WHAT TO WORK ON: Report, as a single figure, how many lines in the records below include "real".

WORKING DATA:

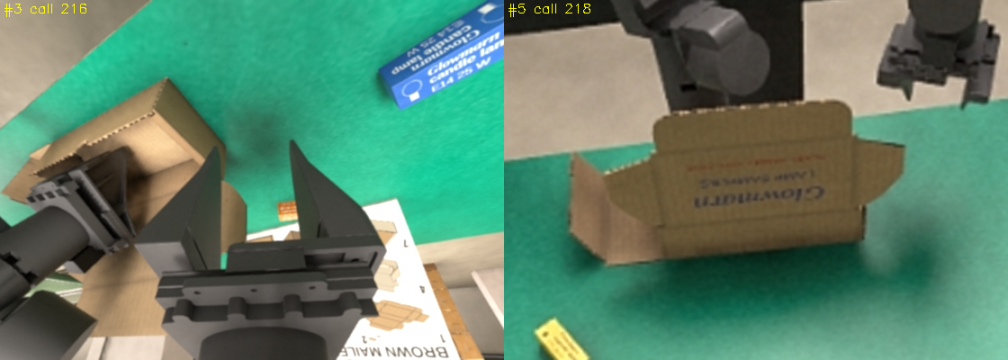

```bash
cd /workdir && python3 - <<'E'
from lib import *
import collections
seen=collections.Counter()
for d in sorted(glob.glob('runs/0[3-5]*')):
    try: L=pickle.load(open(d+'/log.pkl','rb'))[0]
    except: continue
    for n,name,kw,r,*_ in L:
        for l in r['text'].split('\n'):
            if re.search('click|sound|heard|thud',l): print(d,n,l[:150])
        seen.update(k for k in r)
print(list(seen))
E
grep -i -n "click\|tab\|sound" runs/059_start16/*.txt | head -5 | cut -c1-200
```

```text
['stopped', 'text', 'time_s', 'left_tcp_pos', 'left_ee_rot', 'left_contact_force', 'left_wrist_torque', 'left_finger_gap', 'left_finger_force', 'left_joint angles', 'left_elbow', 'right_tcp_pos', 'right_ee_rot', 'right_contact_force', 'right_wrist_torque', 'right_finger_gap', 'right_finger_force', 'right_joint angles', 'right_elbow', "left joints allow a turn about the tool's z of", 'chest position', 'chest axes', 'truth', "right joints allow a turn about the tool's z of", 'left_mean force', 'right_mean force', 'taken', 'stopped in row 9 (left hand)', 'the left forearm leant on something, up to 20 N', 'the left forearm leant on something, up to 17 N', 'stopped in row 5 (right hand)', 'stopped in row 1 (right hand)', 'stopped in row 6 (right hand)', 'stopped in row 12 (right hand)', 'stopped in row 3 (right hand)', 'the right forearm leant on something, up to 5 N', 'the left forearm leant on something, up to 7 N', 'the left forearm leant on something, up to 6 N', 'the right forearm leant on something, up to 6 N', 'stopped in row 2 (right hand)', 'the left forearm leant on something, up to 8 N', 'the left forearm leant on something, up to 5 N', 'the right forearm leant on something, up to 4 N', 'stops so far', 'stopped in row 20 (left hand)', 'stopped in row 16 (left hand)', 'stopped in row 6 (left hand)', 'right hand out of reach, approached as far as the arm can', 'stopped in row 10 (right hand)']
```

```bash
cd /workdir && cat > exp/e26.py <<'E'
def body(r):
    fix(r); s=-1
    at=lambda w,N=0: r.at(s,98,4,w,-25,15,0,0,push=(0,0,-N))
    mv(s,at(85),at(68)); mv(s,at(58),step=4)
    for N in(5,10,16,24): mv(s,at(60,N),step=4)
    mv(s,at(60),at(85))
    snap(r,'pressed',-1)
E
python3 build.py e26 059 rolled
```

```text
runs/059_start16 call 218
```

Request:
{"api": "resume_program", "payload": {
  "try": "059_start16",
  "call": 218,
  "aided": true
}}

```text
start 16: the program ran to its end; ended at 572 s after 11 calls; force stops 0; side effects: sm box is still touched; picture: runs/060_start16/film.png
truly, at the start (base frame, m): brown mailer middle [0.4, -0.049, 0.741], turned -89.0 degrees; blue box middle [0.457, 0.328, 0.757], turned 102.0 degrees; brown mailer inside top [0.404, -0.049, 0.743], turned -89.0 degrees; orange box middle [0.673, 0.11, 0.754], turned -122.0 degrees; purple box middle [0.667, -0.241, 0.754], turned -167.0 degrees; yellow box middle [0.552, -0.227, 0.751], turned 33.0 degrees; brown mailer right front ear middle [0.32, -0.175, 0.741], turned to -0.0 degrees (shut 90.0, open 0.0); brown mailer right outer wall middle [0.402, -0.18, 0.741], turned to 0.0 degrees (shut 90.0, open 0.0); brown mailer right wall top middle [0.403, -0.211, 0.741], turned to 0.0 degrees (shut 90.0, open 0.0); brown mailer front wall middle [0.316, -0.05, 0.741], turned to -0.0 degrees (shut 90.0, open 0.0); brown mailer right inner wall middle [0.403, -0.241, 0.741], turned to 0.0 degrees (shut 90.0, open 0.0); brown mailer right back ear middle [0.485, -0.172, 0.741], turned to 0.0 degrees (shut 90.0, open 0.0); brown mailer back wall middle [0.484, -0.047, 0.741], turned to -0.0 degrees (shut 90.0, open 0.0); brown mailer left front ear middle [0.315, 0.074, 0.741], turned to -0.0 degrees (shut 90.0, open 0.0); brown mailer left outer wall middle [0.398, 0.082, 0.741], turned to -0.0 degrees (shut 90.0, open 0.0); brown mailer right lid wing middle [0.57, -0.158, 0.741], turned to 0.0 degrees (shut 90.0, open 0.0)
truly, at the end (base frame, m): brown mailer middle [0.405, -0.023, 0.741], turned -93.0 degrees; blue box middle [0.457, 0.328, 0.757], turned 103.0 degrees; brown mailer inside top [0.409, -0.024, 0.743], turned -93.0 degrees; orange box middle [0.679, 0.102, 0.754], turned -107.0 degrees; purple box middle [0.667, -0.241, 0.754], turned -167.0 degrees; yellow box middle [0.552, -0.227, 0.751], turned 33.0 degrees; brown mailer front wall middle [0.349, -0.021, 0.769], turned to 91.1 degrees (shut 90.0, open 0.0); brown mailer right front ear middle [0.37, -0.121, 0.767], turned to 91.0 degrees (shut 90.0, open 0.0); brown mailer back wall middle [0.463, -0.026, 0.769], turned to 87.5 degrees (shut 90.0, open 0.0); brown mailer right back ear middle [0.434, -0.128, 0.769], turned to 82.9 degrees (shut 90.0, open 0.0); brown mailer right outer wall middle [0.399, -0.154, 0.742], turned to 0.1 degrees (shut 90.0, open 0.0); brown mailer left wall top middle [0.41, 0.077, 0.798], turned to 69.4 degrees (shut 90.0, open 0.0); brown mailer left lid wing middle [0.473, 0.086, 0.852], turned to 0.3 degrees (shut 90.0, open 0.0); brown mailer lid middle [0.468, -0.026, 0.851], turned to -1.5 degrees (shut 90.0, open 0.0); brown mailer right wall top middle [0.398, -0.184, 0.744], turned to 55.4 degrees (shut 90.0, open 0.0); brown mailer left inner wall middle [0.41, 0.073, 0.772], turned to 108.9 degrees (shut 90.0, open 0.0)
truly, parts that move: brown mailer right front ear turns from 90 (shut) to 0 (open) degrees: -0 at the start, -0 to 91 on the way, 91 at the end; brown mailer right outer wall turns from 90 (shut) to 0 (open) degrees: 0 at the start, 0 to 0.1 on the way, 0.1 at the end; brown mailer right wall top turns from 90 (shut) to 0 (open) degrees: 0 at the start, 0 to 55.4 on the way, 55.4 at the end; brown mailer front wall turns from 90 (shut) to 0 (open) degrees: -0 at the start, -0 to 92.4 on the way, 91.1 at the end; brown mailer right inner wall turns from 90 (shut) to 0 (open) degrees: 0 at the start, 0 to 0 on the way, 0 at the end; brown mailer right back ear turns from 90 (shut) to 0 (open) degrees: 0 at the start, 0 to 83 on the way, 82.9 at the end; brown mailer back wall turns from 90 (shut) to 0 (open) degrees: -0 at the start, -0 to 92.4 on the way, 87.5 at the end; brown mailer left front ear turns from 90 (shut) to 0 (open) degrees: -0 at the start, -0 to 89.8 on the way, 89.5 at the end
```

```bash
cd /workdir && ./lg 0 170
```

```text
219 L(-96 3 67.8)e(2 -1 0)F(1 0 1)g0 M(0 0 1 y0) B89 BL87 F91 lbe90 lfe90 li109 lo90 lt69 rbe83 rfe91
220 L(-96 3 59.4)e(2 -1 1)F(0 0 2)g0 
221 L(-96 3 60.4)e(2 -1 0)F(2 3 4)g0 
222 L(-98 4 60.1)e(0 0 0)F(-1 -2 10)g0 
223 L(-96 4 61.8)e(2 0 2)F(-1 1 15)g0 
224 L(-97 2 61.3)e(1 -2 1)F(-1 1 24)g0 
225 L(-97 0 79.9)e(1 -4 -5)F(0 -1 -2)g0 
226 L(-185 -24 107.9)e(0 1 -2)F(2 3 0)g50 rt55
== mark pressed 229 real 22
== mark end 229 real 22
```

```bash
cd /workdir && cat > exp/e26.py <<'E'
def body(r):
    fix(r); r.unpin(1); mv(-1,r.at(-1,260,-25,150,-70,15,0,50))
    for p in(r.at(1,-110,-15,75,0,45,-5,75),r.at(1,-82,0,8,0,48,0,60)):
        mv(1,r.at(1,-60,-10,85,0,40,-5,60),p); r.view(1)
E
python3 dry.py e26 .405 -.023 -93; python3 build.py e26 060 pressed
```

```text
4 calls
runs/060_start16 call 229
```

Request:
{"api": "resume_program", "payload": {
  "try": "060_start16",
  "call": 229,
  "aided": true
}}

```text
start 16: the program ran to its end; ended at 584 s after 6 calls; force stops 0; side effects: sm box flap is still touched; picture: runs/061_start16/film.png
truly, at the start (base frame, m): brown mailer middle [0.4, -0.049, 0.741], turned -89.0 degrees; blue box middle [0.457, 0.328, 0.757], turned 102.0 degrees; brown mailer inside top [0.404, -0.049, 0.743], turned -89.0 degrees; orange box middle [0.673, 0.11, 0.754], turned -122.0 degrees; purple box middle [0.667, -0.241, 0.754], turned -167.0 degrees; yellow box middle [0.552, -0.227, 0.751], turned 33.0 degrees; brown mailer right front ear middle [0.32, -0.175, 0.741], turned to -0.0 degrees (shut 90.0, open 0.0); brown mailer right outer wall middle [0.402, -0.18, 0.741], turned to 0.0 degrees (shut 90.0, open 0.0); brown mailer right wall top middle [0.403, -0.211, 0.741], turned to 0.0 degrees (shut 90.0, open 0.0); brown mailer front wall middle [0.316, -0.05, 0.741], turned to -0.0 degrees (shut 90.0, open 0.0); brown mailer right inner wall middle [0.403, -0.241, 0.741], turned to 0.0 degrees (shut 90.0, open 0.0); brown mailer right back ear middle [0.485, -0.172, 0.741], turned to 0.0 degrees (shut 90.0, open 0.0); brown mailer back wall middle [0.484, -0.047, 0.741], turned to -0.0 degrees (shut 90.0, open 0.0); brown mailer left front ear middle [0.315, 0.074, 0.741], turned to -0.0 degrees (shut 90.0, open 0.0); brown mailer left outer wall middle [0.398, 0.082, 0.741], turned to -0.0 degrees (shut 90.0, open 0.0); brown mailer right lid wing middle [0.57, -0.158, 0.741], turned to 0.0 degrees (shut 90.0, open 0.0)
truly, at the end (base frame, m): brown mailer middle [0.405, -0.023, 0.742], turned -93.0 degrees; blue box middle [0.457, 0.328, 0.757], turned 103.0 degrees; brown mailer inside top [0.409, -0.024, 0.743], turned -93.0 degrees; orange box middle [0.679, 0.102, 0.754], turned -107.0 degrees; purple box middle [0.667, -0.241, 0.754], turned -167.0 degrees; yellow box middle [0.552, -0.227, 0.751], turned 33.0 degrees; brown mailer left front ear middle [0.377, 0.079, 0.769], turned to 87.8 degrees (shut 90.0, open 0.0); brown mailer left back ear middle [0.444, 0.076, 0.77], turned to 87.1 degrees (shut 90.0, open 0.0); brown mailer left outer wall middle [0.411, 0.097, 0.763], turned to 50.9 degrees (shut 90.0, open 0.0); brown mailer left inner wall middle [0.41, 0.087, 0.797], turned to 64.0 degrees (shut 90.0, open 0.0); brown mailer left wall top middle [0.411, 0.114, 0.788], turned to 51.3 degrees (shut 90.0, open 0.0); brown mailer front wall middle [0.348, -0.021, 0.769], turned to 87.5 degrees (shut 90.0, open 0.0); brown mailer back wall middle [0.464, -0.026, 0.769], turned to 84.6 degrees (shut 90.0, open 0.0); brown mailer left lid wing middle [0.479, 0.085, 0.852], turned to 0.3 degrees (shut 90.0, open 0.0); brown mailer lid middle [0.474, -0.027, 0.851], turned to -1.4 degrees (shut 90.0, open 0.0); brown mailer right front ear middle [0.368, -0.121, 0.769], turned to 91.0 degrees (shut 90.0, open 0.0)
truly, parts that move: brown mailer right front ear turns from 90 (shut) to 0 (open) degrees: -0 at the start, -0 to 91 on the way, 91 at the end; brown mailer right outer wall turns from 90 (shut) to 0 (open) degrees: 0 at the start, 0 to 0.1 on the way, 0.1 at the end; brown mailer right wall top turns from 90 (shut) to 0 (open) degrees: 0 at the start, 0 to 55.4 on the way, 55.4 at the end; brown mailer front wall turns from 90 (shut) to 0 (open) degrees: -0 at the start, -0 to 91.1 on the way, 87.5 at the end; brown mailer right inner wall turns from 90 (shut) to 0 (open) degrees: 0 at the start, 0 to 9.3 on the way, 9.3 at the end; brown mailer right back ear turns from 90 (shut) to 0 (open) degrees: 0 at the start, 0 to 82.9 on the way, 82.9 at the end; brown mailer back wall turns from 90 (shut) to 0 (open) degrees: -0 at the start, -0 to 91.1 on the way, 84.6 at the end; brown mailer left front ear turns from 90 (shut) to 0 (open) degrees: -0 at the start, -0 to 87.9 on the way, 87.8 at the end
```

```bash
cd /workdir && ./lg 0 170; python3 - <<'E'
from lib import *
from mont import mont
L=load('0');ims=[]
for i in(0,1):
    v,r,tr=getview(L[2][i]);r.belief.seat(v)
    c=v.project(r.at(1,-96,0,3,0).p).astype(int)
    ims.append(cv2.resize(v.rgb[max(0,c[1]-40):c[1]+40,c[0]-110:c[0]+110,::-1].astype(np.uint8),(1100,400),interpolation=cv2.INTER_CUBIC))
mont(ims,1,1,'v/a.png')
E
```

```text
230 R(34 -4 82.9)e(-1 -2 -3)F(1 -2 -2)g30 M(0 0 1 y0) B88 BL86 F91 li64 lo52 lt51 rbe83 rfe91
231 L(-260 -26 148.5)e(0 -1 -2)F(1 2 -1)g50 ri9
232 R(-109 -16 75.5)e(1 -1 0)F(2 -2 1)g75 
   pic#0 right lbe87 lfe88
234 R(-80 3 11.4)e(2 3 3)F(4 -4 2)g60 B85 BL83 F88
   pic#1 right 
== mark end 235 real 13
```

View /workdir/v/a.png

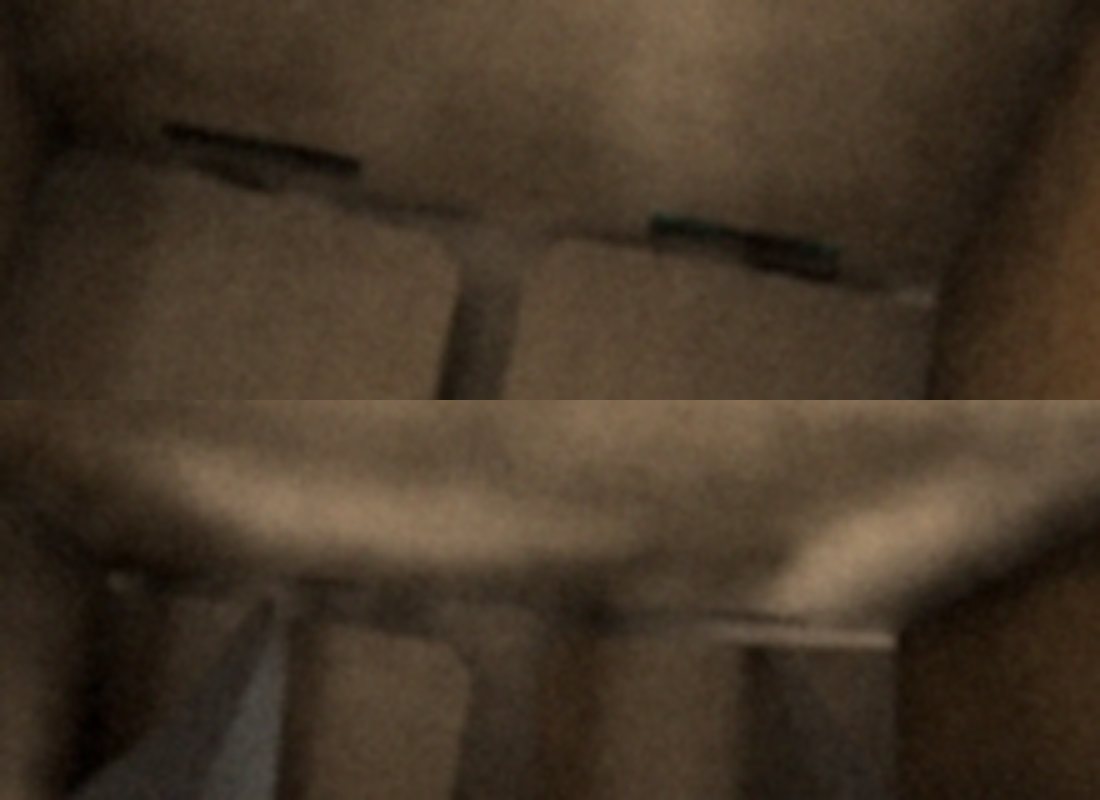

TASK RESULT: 3